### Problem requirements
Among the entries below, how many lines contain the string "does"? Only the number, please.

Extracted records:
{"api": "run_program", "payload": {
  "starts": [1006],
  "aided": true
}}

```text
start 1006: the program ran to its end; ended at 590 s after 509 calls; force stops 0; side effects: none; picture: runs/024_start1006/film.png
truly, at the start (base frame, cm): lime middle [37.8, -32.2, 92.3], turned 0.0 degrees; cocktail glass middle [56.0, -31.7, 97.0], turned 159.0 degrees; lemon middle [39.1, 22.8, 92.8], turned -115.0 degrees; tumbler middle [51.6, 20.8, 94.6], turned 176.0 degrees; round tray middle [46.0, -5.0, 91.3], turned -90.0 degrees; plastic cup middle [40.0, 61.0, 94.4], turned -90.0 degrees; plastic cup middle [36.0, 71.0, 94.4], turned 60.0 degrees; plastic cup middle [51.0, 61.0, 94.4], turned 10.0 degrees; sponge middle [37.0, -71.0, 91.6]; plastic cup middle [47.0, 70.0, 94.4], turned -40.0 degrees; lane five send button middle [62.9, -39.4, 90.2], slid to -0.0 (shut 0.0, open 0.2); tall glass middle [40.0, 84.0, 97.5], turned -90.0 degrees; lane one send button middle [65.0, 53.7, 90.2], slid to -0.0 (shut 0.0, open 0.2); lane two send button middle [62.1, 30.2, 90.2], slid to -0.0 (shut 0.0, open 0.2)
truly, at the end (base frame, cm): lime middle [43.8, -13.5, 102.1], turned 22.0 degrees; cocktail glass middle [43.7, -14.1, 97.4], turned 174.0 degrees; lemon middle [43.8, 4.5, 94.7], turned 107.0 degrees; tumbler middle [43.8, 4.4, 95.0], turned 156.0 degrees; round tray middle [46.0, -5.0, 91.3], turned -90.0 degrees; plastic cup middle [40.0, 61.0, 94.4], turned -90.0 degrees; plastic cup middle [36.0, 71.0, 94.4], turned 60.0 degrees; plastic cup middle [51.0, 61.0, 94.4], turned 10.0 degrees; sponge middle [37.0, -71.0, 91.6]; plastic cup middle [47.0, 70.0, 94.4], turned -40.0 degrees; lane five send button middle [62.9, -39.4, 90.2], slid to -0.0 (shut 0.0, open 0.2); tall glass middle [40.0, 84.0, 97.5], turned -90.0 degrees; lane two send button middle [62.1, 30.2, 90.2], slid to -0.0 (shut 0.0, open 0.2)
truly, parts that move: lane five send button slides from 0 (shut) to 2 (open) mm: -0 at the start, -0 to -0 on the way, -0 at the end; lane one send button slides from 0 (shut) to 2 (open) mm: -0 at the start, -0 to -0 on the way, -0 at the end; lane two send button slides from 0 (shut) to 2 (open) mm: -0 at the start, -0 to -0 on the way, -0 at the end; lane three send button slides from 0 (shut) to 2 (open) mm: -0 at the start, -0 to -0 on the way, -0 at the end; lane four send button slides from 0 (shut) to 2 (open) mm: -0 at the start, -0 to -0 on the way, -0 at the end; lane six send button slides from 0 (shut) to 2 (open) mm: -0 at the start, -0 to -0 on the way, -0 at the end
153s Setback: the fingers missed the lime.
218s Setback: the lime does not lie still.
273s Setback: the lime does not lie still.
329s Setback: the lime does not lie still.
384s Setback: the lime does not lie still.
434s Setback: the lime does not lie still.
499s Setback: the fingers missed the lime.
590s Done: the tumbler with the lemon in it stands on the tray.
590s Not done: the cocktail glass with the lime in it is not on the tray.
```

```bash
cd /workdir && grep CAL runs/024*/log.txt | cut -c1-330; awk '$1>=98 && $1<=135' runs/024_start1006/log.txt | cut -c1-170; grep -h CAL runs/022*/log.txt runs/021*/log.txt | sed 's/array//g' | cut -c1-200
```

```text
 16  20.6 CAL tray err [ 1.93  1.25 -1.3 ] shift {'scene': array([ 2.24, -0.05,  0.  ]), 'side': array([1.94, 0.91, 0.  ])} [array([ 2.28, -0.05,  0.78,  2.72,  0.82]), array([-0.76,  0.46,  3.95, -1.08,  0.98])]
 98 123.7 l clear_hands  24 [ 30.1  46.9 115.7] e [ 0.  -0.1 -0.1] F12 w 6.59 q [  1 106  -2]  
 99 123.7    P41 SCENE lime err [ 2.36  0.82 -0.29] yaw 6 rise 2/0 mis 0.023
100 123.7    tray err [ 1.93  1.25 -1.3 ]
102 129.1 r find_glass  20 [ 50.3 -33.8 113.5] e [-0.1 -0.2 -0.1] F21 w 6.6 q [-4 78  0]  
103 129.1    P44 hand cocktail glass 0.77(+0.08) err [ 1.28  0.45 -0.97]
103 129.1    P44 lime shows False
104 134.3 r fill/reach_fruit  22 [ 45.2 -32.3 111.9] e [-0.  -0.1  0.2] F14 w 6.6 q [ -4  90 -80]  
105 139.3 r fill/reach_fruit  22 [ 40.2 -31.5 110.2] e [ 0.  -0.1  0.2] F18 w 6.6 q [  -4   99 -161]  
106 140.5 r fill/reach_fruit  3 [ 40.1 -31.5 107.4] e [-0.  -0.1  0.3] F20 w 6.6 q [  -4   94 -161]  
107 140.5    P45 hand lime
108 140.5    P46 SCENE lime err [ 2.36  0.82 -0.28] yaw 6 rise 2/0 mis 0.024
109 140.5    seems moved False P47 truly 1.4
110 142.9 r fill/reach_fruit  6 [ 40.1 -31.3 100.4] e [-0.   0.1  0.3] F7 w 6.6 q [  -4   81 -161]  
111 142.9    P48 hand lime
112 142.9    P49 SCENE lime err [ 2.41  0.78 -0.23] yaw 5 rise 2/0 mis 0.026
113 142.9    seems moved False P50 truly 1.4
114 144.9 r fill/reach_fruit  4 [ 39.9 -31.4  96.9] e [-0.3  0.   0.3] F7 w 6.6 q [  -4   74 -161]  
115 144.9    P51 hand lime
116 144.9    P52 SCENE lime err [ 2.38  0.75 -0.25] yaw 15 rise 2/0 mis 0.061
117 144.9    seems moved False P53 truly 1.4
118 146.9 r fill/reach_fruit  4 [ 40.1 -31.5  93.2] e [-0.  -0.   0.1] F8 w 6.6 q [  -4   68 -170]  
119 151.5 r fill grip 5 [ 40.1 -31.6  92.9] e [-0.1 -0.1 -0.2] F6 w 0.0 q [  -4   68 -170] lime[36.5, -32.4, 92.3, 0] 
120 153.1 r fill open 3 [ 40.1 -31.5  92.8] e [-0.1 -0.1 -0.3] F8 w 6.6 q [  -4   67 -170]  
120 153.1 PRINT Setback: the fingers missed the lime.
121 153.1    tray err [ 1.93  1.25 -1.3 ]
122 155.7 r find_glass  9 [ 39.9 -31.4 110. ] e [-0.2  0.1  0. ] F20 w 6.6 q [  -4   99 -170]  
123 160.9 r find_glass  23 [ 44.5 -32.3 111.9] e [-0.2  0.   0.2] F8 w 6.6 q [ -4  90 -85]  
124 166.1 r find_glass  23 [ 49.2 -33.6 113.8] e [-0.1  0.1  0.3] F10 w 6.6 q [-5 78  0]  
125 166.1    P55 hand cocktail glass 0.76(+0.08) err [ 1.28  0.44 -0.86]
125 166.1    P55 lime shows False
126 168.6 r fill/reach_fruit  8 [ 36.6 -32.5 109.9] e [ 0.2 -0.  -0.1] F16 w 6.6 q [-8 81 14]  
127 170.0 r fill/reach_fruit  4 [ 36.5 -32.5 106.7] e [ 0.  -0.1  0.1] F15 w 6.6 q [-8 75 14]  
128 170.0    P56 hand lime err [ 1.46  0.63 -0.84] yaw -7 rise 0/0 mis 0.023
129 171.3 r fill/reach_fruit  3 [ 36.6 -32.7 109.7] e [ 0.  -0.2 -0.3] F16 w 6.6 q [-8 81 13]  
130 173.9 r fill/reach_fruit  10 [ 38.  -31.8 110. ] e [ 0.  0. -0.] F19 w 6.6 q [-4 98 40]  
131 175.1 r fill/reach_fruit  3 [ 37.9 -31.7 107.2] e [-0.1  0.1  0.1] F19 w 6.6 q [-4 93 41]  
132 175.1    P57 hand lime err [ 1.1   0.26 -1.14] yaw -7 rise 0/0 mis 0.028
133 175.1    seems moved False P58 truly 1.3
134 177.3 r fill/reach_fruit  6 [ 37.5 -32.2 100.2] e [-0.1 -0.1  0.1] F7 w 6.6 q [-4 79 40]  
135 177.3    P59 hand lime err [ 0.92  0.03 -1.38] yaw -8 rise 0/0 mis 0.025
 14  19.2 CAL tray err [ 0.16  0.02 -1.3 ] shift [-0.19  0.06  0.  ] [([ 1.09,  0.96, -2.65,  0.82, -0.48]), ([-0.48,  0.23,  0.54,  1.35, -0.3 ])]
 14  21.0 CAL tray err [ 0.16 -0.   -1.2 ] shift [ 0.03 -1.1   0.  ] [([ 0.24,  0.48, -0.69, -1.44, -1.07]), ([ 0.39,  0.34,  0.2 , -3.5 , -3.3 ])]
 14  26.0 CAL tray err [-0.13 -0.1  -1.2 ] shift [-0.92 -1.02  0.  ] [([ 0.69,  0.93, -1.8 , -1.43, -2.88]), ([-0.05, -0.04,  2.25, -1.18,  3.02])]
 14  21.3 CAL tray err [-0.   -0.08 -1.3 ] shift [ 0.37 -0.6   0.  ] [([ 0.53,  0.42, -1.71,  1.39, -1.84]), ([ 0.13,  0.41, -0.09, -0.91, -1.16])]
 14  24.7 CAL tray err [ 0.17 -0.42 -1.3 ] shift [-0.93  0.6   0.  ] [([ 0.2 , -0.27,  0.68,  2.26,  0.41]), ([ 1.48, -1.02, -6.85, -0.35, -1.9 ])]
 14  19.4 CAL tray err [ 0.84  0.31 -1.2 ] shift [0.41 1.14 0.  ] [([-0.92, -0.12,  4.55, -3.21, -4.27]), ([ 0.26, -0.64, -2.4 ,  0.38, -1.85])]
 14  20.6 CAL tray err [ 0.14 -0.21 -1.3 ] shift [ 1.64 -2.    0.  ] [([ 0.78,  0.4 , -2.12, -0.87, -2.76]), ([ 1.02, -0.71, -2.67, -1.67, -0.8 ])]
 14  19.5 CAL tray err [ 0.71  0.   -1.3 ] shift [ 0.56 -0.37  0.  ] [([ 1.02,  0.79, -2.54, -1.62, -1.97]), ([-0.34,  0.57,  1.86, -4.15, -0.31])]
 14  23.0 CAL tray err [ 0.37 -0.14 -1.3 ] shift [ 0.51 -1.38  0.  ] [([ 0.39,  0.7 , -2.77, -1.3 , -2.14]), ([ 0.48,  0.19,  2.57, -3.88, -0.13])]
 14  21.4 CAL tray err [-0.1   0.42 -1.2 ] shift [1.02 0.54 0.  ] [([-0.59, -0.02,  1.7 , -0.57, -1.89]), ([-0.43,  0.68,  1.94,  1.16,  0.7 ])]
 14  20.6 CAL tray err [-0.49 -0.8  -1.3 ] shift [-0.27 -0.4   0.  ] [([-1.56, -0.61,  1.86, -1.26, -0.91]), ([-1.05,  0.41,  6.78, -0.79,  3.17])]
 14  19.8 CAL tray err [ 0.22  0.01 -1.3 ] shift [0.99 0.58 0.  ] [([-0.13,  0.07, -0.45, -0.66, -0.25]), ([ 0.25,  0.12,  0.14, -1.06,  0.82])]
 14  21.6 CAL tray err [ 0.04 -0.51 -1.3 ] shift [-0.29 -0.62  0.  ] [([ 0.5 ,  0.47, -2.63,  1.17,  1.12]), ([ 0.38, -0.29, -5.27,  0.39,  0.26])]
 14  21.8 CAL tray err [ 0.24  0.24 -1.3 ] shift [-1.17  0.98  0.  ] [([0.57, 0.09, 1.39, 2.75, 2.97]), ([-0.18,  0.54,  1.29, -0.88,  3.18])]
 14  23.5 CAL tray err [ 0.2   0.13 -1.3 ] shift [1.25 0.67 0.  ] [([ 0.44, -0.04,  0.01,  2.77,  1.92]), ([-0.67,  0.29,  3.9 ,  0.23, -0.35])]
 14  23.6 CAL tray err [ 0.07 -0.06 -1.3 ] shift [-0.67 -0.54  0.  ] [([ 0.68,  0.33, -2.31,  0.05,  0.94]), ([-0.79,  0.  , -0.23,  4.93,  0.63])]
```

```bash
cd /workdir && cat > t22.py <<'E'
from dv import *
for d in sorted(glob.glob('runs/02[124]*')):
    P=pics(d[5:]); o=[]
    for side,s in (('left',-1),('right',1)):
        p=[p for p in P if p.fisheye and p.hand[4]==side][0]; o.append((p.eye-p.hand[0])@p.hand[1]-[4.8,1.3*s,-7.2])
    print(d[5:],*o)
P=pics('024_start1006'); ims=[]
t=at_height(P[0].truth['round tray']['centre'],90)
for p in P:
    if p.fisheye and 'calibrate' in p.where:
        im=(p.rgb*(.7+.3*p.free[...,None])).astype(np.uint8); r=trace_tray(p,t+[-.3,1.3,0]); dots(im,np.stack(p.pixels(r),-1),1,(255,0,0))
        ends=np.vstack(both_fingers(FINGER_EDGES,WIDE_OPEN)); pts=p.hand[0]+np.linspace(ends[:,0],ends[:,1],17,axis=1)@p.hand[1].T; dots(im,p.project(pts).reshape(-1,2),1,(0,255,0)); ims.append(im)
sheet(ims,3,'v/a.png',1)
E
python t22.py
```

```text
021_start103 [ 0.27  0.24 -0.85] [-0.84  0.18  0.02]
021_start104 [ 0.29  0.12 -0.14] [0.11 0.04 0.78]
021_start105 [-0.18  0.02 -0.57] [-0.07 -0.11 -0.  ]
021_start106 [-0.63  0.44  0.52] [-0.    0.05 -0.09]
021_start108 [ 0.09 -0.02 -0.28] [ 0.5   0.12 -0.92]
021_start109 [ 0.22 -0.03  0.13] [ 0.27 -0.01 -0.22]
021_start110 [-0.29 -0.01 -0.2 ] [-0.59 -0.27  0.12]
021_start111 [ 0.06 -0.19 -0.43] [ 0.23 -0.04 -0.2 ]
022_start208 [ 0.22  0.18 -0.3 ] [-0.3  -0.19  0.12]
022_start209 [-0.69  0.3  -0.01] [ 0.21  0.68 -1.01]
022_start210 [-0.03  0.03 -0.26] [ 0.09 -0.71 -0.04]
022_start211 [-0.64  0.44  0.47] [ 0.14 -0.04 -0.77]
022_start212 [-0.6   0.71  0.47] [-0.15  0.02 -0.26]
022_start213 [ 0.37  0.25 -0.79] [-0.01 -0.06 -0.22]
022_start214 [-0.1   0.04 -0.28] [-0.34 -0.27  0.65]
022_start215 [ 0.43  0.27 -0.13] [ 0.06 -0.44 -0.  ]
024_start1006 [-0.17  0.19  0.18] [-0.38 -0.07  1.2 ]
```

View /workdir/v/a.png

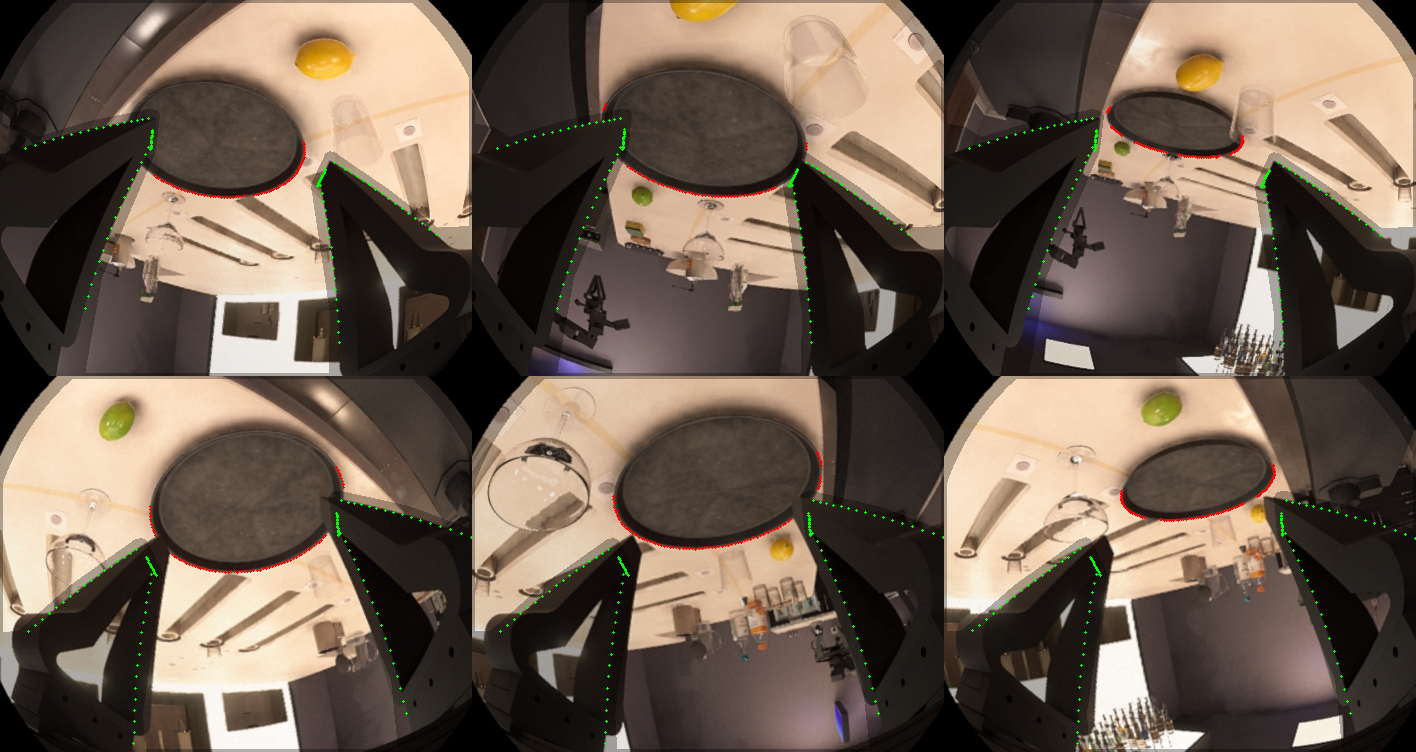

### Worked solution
5